So I had this idea for awhile. Design a personal website, stick in all my mad journals and ideas. I could always write better when I had to. Like when I was working for Dragon Music Magazine, trying to come up with as many articles as possible. Fun times. Crazy times.

I also wanted to post up all my music and whatevers. I dunno. At heart I'm an exhibitionist, a possible ADD case begging for the attention of the masses. Why else would I play in a band, write fiction, act, etc? Because I have something to express? Please, I have just as much to express as any person in the world born with a hint of creativity. Pain, sadness, personal reflection and observation, occasional spouts of happiness and constant bouts of delirium and madness.

Sh*t, I've been writing in a diary since I was twelve. I stopped somewhere when i was 16, probably 'cos I found some kind of peace in myself amongst sex, drugs and rock n roll, cigarettes and alcohol.

Then again, maybe I just stopped because I knew no-one would read them. I always wrote them with a reader in mind, someone else beside myself. The diary was a friend to talk to, and maybe I hadn't found that friend I'd trust to read it all yet. Or maybe I thought I did but it turned out sour.

Either way, this is the first post. You want to find out more about me, I'm sure there's a section here that'll say pretty much what needs to be said about a person such as i. Another case of attention seeking creatively driven art monkeys who, sooner or later, will probably decide once and for all that rock n' roll don't last forever. Then again, tell that to Jimmy Page, Keith Richards, Iommi or Clapton. Maybe they'll prove you wrong, or maybe one day they'll admit it's all for the money and the dum dum di di dum da.

Cheers.
15.12.03 21:27


The Evil Panty Thrower of Subang Jaya

So I'm chilling at my girlfriends place in Subang when I decide to pop out to have a cigarette and discover the panties. Lacy panties, granny panties, all kinds of panties, clean and fresh, strewn about the drive way in some kind of demented psychotic ritual of praise to the three daughters that lived in the house.

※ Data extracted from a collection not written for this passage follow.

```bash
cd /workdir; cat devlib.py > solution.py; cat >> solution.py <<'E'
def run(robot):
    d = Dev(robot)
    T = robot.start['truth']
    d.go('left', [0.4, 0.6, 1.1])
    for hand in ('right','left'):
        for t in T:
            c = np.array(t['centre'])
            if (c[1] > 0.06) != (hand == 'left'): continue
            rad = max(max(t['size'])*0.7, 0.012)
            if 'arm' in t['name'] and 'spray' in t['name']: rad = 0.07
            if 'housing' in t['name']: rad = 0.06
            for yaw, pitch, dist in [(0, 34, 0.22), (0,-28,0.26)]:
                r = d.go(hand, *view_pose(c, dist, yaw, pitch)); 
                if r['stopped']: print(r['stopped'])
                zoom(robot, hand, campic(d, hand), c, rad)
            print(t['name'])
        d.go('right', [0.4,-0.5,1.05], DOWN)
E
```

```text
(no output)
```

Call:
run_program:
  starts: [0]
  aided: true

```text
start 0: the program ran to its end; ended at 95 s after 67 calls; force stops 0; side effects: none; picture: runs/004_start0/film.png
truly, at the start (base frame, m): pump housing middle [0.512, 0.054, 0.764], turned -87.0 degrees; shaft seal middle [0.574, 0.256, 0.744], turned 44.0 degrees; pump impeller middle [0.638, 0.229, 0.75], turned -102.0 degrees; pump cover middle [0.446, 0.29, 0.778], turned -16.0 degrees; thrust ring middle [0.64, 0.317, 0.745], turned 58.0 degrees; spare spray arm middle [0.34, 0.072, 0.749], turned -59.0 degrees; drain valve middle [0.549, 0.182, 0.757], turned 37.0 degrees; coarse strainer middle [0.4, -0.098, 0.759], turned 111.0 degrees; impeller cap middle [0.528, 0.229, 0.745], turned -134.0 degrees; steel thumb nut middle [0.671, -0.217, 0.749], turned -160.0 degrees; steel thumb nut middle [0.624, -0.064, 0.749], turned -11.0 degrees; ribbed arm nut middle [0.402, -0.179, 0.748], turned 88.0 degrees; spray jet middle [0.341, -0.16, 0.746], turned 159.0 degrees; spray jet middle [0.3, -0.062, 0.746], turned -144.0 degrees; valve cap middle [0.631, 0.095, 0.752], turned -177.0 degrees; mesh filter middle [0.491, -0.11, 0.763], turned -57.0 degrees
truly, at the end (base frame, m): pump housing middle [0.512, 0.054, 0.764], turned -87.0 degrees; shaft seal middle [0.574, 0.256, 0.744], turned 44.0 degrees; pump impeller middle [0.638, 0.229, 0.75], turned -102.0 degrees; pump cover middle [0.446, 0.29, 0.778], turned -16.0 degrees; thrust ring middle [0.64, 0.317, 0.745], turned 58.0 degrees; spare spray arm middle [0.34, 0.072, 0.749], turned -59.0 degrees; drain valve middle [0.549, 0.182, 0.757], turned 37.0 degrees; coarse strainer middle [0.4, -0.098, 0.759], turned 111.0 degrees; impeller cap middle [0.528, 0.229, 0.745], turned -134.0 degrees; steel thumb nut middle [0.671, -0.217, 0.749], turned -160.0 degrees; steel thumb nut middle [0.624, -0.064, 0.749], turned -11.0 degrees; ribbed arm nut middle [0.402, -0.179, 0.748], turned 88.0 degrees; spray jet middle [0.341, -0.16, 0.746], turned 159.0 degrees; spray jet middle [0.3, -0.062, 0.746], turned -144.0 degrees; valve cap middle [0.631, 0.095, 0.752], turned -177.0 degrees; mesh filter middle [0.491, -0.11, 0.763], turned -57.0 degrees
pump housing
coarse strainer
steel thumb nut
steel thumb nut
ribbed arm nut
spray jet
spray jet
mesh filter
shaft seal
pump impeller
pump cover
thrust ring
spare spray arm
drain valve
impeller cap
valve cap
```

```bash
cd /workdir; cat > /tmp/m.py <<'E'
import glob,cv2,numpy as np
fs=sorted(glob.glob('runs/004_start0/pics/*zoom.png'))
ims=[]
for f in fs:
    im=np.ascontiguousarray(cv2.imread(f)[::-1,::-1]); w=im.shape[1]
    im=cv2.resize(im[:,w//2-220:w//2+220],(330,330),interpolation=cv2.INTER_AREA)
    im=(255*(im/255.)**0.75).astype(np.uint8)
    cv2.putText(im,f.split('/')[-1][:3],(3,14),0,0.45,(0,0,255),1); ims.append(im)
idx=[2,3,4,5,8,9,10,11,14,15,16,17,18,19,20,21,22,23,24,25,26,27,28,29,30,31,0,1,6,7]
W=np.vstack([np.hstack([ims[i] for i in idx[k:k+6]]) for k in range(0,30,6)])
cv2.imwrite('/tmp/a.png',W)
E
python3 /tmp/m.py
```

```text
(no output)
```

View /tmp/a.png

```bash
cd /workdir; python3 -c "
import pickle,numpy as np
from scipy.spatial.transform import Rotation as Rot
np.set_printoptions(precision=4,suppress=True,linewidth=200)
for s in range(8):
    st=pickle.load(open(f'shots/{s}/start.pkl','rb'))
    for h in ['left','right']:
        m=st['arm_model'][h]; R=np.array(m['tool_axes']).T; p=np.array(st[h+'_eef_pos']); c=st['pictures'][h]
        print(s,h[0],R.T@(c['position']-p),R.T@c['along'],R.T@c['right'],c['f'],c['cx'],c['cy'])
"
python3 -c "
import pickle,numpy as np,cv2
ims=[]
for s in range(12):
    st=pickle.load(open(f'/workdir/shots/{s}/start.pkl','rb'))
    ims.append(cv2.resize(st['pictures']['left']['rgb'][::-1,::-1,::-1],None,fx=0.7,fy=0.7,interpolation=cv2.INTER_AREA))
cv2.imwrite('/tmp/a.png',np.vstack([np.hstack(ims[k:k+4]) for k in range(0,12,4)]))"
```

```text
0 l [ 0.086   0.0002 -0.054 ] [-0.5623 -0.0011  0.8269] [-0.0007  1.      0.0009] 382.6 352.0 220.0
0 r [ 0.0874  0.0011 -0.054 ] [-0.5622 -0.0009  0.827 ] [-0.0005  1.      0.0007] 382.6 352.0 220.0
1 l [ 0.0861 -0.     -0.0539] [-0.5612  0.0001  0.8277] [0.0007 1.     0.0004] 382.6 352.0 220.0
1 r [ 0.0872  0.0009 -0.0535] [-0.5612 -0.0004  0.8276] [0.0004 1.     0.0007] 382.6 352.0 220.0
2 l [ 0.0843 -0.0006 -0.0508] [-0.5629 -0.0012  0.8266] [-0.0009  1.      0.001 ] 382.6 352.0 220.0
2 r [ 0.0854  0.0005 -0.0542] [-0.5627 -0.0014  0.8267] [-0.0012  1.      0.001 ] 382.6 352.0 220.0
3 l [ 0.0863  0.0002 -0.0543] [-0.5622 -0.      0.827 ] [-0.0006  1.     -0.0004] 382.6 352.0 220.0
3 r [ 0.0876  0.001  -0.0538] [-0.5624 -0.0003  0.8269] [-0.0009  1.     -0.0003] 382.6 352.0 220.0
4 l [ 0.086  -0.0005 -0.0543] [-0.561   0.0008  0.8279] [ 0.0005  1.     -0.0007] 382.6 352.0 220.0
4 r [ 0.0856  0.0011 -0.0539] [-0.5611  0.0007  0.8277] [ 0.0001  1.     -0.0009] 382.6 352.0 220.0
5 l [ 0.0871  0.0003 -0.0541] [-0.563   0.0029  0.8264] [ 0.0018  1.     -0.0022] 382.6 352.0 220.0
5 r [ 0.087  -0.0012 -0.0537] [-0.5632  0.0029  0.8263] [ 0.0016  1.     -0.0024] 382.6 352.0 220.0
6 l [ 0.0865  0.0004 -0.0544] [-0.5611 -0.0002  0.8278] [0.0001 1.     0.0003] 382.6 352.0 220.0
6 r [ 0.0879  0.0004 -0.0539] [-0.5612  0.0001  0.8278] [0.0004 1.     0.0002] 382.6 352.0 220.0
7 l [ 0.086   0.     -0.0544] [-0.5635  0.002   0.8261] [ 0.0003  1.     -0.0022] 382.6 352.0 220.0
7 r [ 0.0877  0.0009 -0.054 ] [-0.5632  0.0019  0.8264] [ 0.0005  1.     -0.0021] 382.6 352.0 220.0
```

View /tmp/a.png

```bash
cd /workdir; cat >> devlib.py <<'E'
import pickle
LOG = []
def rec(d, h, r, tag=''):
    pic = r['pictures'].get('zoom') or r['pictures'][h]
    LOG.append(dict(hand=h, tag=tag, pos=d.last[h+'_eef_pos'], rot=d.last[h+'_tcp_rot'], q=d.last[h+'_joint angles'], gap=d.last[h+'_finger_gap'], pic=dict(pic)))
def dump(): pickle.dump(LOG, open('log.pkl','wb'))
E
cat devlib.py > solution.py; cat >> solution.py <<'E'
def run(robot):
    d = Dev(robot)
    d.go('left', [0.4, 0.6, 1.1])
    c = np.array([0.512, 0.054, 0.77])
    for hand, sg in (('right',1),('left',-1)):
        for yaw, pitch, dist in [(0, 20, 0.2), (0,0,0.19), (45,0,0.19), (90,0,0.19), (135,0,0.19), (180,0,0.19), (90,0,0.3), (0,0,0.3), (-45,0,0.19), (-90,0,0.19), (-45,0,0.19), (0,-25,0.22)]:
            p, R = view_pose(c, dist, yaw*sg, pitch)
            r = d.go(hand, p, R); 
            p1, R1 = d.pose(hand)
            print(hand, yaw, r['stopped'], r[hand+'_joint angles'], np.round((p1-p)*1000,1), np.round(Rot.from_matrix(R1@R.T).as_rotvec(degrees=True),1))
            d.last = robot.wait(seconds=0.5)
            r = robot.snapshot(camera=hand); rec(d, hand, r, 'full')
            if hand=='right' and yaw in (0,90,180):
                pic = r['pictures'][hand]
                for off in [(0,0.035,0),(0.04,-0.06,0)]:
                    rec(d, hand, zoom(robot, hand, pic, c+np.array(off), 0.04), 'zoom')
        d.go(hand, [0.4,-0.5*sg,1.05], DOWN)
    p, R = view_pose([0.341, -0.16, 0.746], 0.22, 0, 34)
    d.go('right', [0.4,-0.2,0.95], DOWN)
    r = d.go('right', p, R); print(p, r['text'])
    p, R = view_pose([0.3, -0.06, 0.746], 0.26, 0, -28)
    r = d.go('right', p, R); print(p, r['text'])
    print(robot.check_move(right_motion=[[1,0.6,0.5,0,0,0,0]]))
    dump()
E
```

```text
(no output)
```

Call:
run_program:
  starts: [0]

Today, he one uped himself. Instead of throwing the panties in the air like confetti, he instead neatly folded the laced selection onto the rear windscreen wiper. Perhaps this was his attempt at being 'polite'.


So somewhere out there in Subang Jaya, a man with a huge bag of panties is constantly scouring the house of USJ 6, flinging panties in every direction, not unlike Happosai in Ranma 1/2. A mad, demented midget with a thirst for female undergarments, chucking them amongst the populace like Santa Clause bringing gifts to the kiddies. "What do you want for Christmas, son?! Laced or thonged!?"


I mean, why?! Why the hell would anybody want to throw panties at a house?! What does it mean?! Thousands of years from now, will archealogists believe that it was a mating ritual of the 21st century?! Will books be written about it? Will half hour shows on National Geographic be devoted to the 'Cultural Phenomenon of Underwear Projectiles in the early 21st Century"?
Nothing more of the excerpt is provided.